My Father now comes over daily. We talk, laugh, cry – we are becoming close. I cannot believe that the gift I received could do this – make me close to my Father. I thought this gift was horrible – ugly – at first. But, now, I see how wonderful it is. You know, now that I look at the gift, I see that it has not changed at all. It is just how I am looking at it. The only thing that has changed has been the way I look at it. I am able to use this gift to be close to my Father.

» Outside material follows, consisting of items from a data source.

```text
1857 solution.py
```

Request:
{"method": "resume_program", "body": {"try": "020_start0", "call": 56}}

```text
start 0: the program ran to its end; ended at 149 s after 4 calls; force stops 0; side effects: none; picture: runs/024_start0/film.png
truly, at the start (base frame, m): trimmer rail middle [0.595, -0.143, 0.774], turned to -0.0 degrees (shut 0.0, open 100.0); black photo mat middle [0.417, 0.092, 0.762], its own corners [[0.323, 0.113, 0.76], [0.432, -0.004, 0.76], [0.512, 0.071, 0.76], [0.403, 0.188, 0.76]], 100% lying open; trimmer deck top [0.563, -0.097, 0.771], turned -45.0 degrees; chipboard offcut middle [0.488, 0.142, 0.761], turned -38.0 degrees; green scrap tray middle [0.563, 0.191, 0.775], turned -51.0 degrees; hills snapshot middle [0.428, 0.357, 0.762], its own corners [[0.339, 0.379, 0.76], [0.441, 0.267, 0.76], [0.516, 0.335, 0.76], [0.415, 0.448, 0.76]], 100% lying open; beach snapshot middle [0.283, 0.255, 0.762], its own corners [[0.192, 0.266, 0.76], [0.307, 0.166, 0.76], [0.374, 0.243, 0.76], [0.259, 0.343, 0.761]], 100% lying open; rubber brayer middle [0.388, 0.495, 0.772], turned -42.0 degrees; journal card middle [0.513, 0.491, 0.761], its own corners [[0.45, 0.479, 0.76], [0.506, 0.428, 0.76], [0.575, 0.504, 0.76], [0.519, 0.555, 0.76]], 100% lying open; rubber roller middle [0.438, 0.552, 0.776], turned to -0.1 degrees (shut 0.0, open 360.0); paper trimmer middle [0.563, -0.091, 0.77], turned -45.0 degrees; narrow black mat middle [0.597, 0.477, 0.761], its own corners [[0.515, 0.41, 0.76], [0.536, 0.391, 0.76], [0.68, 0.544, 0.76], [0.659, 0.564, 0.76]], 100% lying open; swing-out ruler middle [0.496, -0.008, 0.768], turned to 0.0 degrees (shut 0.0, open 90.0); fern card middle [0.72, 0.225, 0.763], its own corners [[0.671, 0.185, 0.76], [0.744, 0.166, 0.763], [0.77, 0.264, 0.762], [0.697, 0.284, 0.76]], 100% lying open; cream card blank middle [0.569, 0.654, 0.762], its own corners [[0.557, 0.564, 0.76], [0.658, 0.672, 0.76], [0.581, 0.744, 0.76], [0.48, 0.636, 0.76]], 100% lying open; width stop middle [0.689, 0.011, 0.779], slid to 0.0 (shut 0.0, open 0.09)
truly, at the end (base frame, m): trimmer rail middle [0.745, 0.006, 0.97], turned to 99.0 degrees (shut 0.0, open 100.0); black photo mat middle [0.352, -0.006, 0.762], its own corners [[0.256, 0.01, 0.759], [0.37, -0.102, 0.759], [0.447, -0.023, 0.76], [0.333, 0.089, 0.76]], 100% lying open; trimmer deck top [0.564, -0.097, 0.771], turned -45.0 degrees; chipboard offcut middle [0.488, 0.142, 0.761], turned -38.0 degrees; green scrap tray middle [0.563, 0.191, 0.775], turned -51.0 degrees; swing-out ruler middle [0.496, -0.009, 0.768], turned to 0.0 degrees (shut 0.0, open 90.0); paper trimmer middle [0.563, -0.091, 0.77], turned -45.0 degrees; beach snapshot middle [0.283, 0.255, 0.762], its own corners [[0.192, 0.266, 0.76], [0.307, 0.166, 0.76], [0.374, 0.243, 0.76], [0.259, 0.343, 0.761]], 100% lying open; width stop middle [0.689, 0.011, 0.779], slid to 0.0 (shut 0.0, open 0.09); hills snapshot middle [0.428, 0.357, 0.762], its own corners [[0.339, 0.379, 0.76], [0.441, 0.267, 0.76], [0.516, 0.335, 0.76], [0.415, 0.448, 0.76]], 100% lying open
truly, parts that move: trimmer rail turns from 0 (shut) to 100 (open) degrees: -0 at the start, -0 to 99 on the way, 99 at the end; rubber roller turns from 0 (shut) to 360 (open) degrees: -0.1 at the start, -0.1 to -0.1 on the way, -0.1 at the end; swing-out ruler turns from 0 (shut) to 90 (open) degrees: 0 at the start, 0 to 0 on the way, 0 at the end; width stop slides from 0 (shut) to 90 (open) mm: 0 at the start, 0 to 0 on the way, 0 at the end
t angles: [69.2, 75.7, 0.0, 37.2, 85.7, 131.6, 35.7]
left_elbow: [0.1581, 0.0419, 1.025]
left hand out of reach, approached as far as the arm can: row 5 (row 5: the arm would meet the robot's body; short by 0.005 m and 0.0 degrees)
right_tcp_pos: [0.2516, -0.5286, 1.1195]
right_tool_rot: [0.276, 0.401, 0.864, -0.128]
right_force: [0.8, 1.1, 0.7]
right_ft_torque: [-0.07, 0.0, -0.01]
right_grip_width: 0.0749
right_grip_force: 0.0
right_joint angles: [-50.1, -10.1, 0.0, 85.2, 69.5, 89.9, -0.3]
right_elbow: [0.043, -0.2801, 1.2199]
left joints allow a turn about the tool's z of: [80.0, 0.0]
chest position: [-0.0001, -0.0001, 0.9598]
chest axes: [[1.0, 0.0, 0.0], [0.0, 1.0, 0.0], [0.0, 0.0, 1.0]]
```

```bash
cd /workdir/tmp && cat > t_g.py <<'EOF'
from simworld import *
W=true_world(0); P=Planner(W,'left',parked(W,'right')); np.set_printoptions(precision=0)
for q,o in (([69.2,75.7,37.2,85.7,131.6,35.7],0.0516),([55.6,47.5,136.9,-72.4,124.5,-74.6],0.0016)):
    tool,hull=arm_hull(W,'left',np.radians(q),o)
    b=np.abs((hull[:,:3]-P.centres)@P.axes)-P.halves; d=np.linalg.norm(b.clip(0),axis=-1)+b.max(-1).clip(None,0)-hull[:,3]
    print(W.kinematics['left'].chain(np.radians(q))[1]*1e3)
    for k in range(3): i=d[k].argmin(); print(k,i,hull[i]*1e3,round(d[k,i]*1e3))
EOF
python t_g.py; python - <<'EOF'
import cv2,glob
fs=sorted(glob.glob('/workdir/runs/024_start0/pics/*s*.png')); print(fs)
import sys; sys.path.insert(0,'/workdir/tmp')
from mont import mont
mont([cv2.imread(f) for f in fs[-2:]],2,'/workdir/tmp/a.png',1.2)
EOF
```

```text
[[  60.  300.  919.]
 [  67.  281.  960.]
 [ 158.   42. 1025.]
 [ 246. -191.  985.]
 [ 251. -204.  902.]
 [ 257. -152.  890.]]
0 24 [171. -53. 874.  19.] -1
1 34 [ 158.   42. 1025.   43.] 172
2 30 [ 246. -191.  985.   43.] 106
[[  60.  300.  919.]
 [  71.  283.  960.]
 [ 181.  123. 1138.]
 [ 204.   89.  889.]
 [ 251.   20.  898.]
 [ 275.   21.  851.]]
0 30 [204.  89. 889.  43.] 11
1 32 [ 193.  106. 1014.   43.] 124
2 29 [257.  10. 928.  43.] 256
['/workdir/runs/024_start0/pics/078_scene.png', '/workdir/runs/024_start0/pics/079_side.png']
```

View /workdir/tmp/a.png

Maybe you have received a gift from your Father. Maybe your gift is ugly, maybe it’s beautiful, but, is it making you closer to Him? If you are not getting gifts from your Father, maybe you need to receive His greatest gift of all first. Romans 6:23 says, “For the wages of sin is death, but the GIFT of God is eternal life through Jesus Christ our Lord.” Make Him your Lord, accept His gift, and be prepared to receive His blessing.
— Trent Fruetel
Thank you, Trent, for such a testimony of God’s grace. I hope I can see and share God’s love and goodness the same way you do.